Regulation der Hämatopoese

Der Prozess der Blutbildung (Hämatopoese) wird gesteuert durch ein präzise reguliertes Programm, das aufgrund seiner Komplexität bislang nur unzureichend verstanden wird. Eine besonders wichtige Rolle kommt dabei Transkriptionsfaktoren zu, da sie durch Aktivierung jeweils spezifischer Gene die Differenzierung von Stammzellen des Blut-bildenden Systems in die verschiedenen Zelltypen des Blutes (weiße und rote Blutkörperchen) kontrollieren. Unsere Forschungsgruppe analysiert auf molekularer Ebene die Signalkaskaden, welche die Hämotopoese steuern. Dabei suchen wir zum einen nach neuen Faktoren, die wichtig für den Prozess der Blutbildung sind. Zum anderen interessieren wir uns für die Regulations-Mechanismen, durch die die verschiedenen Signalkaskaden im Blut-bildenden System koordiniert werden.

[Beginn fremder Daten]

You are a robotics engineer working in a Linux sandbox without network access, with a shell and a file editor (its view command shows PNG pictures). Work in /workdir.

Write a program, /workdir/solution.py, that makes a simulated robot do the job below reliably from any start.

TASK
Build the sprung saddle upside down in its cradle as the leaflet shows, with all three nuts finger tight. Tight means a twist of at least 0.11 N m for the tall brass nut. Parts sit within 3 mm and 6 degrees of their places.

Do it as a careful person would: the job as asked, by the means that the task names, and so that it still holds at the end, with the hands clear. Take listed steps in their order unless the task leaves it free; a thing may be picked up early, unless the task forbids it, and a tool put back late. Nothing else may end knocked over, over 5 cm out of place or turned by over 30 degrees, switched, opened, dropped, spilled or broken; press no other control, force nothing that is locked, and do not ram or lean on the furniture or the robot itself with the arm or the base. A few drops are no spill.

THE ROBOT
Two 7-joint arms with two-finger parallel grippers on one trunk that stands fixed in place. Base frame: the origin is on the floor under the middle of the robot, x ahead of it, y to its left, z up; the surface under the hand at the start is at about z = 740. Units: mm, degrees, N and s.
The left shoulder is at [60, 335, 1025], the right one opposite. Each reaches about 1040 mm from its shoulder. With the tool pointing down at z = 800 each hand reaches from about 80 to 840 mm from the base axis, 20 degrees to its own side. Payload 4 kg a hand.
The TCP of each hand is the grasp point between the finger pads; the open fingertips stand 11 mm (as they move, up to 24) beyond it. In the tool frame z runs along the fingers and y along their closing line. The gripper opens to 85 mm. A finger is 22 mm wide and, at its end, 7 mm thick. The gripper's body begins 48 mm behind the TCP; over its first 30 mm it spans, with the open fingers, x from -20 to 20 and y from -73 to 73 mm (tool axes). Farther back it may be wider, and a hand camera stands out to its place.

Mechanismen der Leukämie-Entstehung

Eine fehlerhafte Regulation des hämatopoetischen Systems kann sich in massiven Störungen des Blutbildes auswirken, wenn bestimmte Zelltypen des Blutes oder deren unreife Vorläufer in zu geringer Menge oder auch im Übermaß gebildet werden. Leukämien sind das bekannteste Beispiel für daraus resultierende Krankheiten. Ursache für die Entstehung von Leukämien sind meistens Gendefekte und Mutationen, die zentrale Regulatoren der Hämatopoese betreffen. Über die Methode der retroviralen Insertionsmutagenese haben wir mehrere potenziell Leukämie-relevante Gene identifiziert und studieren in Zellkultur- sowie Mausmodellen den Einfluss, den die Mutation solcher Gene auf die Hämotopese und die Entstehung von Leukämien hat. Zurzeit stehen zwei Transkriptionsfaktoren, RUNX1 und MEF2C, im Mittelpunkt unserer Forschungsarbeiten.

Therapieresistenz

Wie bei anderen Krebsarten auch, hat die Therapie von Leukämien das Ziel, Tumorzellen möglichst selektiv zu eliminieren. Auf molekularer Ebene erfolgt dies, indem versucht wird, das Programm des gesteuerten Zelltods (Apoptose) zu aktivieren, mit dem die Tumorzelle ihre eigene Zerstörung vollzieht. Vielfach haben Tumore jedoch Mechanismen entwickelt, die sie Therapie-resistent machen. In Zellkultur-Experimenten und in Mausmodellen suchen wir nach den molekularen Ursachen für solche Resistenzen und nach neuen Ansätzen, diese zu überwinden. Primäres Ziel der derzeitigen Analysen ist ein besseres Verständnis anti- und pro-apoptotischer Signalwege in leukämischen Zellen.

Retroviren

Die Infektion mit Retroviren ist ursächlich mit einer Reihe von Krankheiten verbunden, darunter Leukämie oder AIDS. Erster Schritt einer Infektion ist das Binden des Virus an spezifische Rezeptoren der Wirtszelle. Dabei entscheidet die Art und Stärke der Wechselwirkung zwischen Virushülle und Oberfläche der Wirtszelle darüber, ob das Virus tatsächlich in die Wirtszelle eindringen kann oder nicht. Die spezifische Struktur der viralen Hüll-Proteine ist somit ein zentraler Parameter, der die Pathogenität von Viren maßgeblich bestimmt. Anhand des murine leukemia virus MuLV untersuchen wir, inwieweit die Nutzung spezifischer Wirts-Rezeptoren sowie die Wechselwirkung viraler Proteine mit anderen Faktoren der Wirtszelle Krankheitsbild und -verlauf beeinflusst.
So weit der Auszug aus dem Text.